Looking at the question, how did Jewish people resist during the Holocaust? My name is Mr. Mastin and in our final lesson, we're going to be looking at a very particular example in a place called Vilna in the far east of Europe, where there was both non-violent resistance and also a special type of violent resistance, organised by a group of people that we're going to call partisans.

So before you learn, what partisans are, can I ask you to make sure that you have the usual things that you'll need for this lesson? You will need a piece of paper and something to write with.

You'll need to make sure you're in a quiet place that doesn't have any distractions.

Hopefully your phone turned off as well.

And when you've done all of those things, we'll start our lesson.

Welcome year nine.

Do you remember the Jewish historian, Yehuda Bauer? When he spoke about Jewish resistance during the Holocaust, Bauer described it using a Jewish word, amidah.

Amidah means standing up against, and we've looked at some examples of non-violent amidah in the Warsaw Ghetto, and we've looked at armed and violent examples of amidah, also in the Warsaw Ghetto, as well as in the Sobibor uprising.

Well, today I want to take you to another Jewish ghetto, a ghetto, where we'll see amidah in all its forms, both smuggling food into the ghettos, self-sacrifice, educational, religious, political activities, all of those non-violent examples of amidah as well as armed rebellion and the use of force.
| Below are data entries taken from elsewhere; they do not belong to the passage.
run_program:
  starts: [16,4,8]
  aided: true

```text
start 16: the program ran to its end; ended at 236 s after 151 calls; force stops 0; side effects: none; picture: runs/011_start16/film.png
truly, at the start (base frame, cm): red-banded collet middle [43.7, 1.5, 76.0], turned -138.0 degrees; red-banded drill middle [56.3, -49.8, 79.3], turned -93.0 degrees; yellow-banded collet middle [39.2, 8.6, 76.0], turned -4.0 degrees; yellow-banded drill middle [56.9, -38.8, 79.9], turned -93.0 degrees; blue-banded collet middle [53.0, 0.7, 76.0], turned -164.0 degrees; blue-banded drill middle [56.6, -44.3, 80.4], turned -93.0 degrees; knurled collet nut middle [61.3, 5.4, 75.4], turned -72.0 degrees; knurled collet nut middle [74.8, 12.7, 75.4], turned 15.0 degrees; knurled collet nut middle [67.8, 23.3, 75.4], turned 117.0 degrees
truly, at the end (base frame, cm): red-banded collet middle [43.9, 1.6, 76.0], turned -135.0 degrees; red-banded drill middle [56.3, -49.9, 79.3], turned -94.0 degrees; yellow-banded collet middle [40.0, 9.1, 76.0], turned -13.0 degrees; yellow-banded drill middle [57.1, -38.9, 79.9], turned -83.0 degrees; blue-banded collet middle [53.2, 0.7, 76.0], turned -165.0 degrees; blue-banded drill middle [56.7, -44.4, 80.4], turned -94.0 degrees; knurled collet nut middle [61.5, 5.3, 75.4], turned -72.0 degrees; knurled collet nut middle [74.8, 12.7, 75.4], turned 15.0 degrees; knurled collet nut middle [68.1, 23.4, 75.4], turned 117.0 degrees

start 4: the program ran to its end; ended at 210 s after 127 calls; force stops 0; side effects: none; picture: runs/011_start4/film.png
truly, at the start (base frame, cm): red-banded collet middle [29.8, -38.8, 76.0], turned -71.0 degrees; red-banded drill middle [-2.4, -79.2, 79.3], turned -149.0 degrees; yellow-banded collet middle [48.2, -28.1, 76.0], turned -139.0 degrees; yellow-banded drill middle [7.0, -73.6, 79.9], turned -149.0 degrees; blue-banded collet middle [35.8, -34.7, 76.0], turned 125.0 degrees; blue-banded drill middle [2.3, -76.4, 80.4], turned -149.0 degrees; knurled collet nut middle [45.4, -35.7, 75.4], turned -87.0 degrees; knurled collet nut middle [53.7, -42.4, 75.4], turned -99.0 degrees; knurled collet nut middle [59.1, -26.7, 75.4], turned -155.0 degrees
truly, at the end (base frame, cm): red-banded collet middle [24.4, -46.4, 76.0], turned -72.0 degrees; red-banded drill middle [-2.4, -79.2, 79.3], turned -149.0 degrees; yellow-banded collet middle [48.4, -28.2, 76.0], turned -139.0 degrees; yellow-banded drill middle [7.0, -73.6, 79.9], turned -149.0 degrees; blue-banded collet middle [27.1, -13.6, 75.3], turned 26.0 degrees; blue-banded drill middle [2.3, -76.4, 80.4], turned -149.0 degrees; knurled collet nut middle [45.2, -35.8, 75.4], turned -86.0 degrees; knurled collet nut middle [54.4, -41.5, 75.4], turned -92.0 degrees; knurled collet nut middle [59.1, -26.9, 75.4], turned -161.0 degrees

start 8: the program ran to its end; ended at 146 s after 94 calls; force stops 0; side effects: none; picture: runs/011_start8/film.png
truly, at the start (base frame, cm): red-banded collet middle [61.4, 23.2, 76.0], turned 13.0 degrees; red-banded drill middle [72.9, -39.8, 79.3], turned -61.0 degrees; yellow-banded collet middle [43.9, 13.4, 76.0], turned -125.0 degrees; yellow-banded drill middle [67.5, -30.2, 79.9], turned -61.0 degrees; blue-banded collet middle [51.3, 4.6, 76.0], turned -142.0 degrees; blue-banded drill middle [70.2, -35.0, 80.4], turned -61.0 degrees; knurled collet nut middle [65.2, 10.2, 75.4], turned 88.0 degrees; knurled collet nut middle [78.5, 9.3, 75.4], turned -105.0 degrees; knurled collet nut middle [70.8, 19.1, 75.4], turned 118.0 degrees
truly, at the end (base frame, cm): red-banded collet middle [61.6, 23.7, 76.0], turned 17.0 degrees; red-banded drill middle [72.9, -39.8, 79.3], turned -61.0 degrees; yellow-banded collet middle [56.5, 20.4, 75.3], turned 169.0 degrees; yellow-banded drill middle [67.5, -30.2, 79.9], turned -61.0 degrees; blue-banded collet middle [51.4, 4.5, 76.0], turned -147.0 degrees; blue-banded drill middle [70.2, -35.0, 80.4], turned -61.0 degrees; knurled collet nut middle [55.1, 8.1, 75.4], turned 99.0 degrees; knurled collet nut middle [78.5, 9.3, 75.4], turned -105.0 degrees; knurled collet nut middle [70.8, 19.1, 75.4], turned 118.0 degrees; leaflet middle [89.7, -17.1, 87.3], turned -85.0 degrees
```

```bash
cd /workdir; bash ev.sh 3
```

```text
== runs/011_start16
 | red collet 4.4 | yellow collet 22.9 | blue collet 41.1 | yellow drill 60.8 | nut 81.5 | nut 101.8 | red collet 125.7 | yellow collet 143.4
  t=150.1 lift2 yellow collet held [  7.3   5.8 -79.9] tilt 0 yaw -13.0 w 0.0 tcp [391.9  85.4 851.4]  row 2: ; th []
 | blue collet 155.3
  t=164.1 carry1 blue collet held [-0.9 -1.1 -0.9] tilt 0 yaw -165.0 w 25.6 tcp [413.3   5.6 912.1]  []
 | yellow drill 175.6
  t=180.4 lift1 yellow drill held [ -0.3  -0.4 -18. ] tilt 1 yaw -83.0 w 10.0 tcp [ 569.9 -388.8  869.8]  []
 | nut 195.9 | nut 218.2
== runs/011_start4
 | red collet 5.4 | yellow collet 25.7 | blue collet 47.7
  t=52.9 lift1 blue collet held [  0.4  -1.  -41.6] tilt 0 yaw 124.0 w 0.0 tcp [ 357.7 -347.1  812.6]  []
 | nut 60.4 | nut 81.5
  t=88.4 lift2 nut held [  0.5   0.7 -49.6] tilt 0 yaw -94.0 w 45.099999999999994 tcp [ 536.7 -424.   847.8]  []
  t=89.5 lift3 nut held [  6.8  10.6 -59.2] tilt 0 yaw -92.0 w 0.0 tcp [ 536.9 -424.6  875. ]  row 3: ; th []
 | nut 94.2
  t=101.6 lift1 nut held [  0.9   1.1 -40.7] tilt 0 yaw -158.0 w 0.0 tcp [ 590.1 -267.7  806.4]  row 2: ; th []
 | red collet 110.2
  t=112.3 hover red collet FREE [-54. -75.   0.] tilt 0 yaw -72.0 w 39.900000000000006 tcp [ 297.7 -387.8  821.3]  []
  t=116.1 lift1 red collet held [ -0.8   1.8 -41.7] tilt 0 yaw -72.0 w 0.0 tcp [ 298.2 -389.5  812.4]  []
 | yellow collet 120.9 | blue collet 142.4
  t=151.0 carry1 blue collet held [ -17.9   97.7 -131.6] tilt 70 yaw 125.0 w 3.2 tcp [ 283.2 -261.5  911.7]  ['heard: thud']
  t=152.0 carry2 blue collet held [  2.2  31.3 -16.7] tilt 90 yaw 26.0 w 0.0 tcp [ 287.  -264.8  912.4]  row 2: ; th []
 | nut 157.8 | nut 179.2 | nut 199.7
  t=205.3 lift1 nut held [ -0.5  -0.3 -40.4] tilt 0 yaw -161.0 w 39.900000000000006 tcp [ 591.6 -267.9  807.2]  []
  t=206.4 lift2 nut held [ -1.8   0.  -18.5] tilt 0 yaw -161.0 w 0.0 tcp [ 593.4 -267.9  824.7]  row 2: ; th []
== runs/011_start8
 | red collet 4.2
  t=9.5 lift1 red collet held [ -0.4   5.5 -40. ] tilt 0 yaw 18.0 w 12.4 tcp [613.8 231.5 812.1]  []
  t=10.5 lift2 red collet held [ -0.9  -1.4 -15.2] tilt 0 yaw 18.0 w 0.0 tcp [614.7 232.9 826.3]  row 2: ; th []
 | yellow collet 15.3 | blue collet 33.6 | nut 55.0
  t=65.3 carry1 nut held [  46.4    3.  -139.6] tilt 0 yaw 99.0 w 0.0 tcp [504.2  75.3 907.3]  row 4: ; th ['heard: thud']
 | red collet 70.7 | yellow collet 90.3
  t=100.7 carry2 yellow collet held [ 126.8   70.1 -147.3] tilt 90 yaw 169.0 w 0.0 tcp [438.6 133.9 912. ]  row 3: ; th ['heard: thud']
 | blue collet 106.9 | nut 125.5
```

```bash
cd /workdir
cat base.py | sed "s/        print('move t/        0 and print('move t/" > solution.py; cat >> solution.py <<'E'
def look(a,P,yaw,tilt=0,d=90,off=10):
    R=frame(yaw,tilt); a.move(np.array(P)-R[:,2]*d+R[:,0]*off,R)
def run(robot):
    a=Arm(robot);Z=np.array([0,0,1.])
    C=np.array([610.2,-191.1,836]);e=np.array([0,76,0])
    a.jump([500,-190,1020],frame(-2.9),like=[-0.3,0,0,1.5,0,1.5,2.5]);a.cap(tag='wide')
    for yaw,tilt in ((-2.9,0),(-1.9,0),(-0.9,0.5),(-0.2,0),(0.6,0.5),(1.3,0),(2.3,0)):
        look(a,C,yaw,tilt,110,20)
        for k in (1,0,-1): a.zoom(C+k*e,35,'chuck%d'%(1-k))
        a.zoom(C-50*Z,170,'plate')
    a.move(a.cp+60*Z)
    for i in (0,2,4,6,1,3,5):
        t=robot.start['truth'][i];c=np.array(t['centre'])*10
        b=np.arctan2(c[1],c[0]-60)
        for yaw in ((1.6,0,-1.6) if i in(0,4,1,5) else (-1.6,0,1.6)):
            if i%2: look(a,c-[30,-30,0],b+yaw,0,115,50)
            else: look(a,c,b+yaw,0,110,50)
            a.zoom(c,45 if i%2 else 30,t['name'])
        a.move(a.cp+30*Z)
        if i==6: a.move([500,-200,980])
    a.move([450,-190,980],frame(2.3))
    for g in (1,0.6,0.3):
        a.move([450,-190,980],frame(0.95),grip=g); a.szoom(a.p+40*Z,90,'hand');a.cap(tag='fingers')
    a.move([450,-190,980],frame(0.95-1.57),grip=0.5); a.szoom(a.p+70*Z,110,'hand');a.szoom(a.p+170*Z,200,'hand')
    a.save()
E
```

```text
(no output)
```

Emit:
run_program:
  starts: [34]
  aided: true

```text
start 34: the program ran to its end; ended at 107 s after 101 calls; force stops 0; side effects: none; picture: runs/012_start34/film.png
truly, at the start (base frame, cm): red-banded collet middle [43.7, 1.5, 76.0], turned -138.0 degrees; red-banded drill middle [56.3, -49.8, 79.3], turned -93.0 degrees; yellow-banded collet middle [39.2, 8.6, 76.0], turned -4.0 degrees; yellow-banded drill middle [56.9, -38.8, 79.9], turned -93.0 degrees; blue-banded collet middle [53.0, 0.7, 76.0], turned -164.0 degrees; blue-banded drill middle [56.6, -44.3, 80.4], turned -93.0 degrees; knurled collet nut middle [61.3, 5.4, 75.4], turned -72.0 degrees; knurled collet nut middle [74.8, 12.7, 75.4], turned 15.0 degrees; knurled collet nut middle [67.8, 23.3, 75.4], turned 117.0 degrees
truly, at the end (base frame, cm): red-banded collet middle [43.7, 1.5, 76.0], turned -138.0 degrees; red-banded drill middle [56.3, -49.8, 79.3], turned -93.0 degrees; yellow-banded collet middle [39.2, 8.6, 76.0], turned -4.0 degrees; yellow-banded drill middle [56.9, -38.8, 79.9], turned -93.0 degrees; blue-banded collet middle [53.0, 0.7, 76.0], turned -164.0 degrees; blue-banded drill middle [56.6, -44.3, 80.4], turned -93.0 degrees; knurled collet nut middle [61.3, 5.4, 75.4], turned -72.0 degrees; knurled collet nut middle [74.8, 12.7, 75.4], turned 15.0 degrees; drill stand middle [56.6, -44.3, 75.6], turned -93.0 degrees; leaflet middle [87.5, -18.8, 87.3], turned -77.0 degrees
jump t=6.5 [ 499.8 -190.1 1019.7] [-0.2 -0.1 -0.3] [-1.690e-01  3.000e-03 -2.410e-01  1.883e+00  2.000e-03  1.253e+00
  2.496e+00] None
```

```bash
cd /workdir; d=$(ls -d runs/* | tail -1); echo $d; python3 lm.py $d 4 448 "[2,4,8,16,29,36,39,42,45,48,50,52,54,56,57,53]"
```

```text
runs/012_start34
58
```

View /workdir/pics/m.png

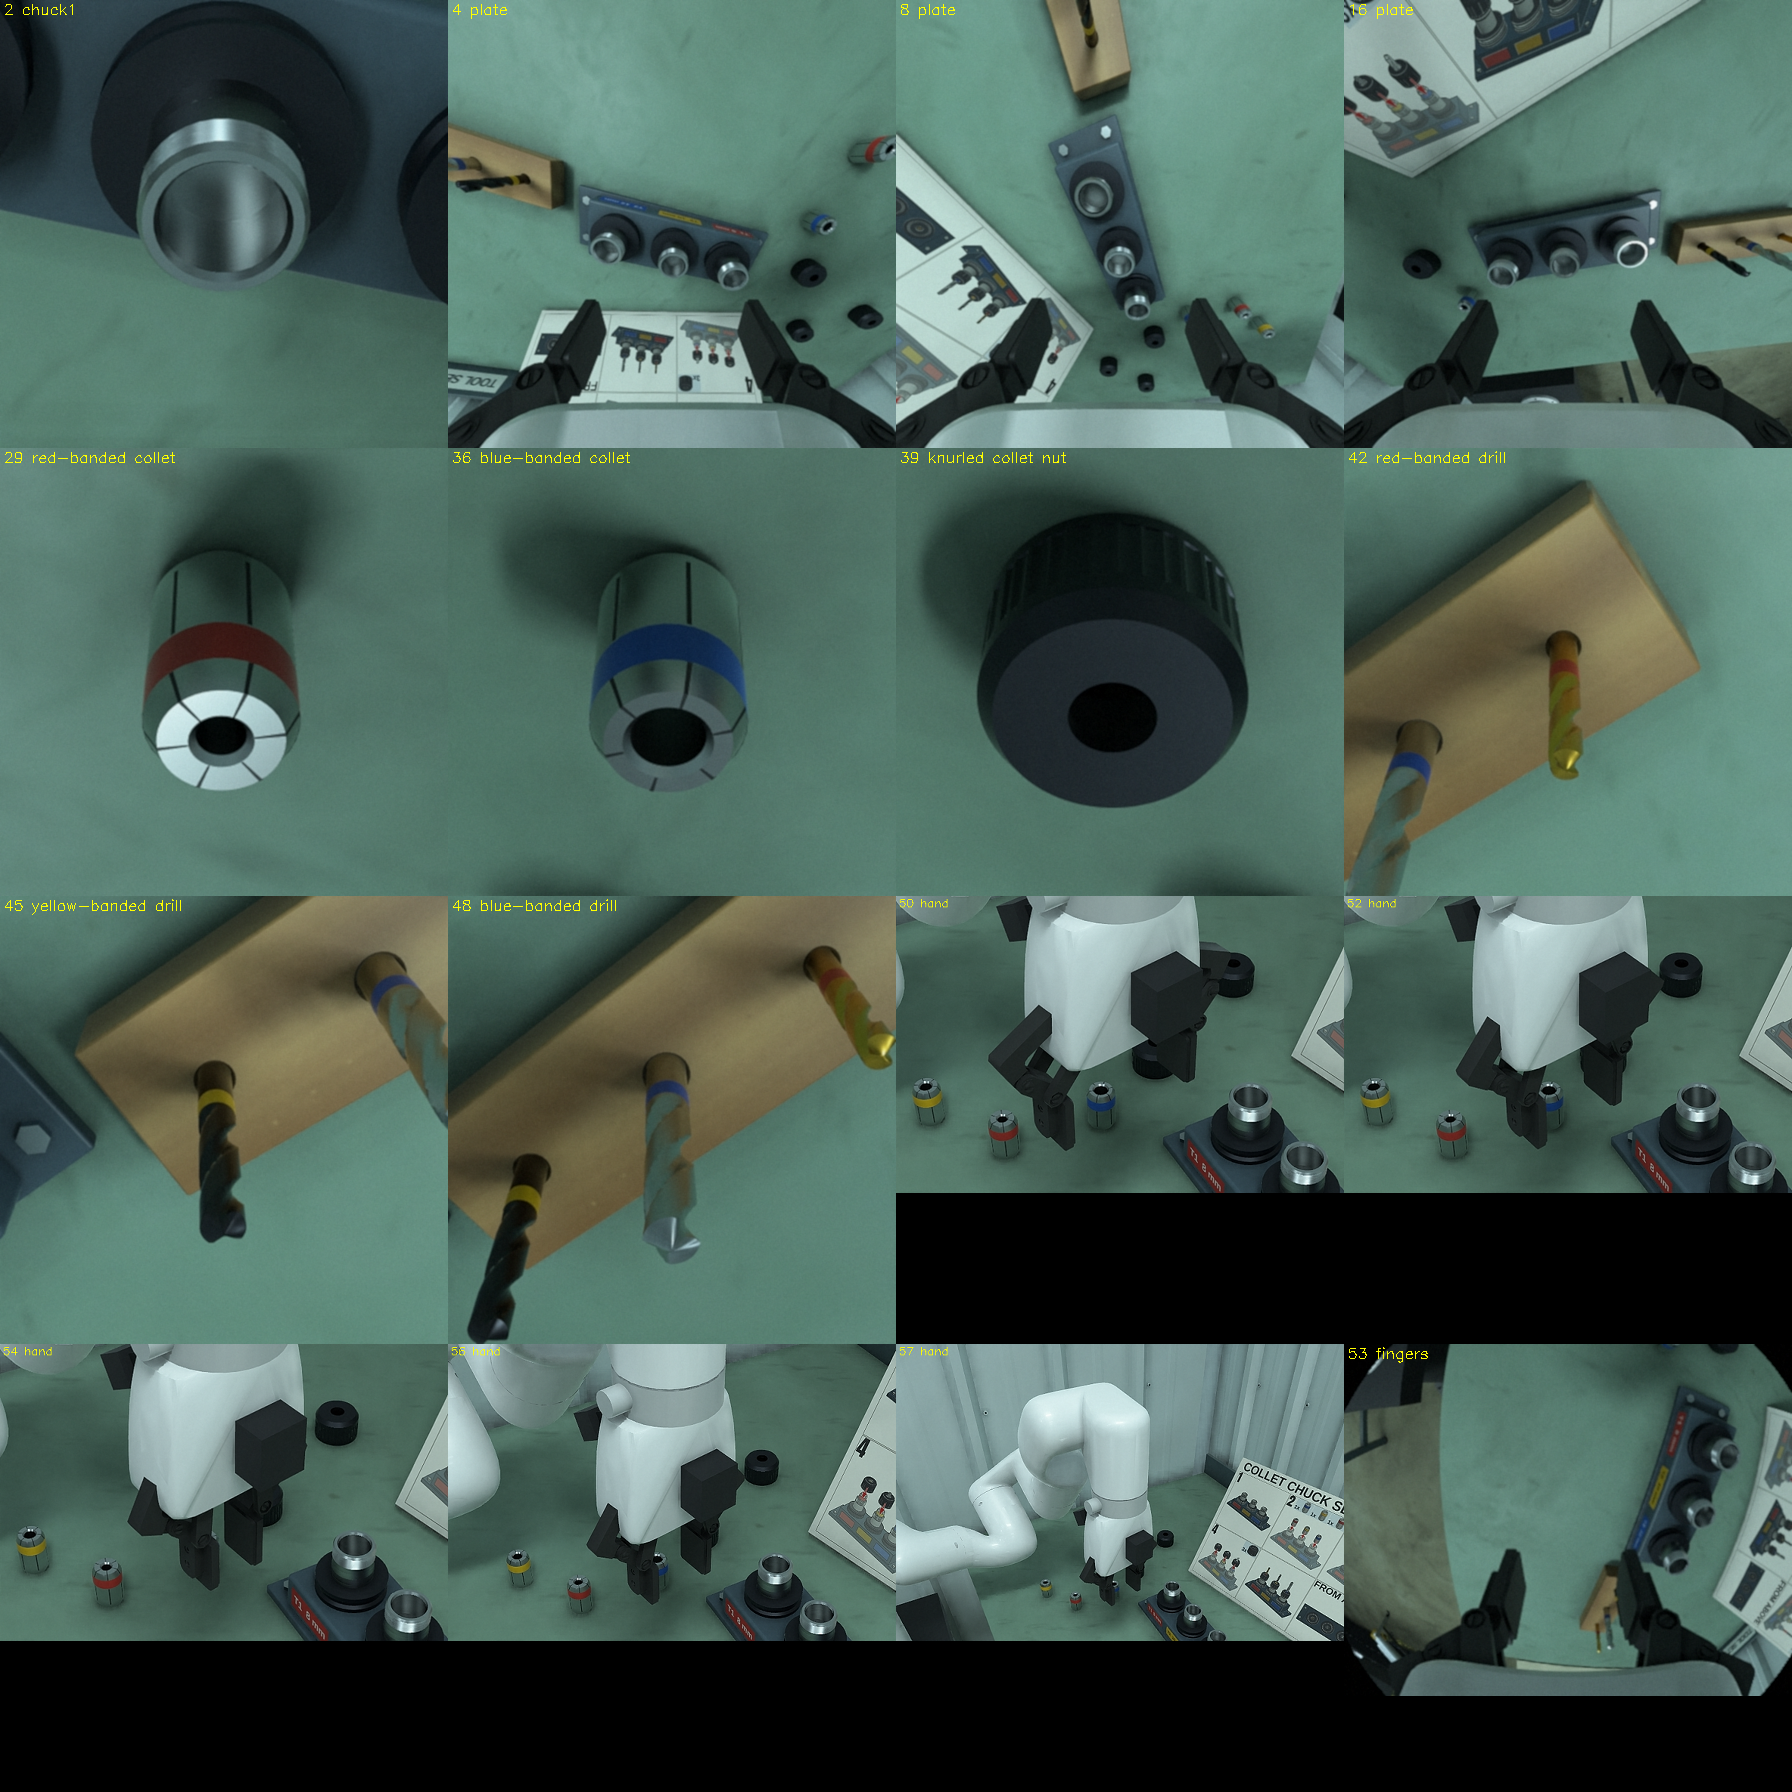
This image that you're looking at now is not a typical image of Jews during the Holocaust.

And that's exactly what Yehuda Bauer is saying to us, by using the word amidah.

He's saying that the typical image of Jews in the Holocaust is of helpless passive victims, of weak people that seem to be beyond any capability of doing anything for themselves, of being led to their deaths and of not fighting back.

And yet this image here is a very different suggestion of Jews.

Can you see, there are both men and women, they're armed, they're well-dressed, but also they're very young.

These are people we call partisans.

I'll explain in a moment what partisans are, but let's take another image of the same types of Jews in the ghetto.

But this time, the typical image, the image that the historian Bauer wants to challenge.

These Jews are also in a ghetto, but you can see them there behind the Nazi officer, looking helpless, waiting to be told what to do next.

And these two contrasting images come from the same ghetto.

If I take you back to the first one of young, well-dressed men and women, all armed.

The second image, unarmed, helpless, apparently weak and passive Jews in a ghetto.

The ghetto is in Vilna.

Before I show you where Vilna is in relation to Warsaw, it's in the northeast of Europe, it's in a country today that we call Lithuania.

You already know that the largest ghetto in Europe was in Warsaw.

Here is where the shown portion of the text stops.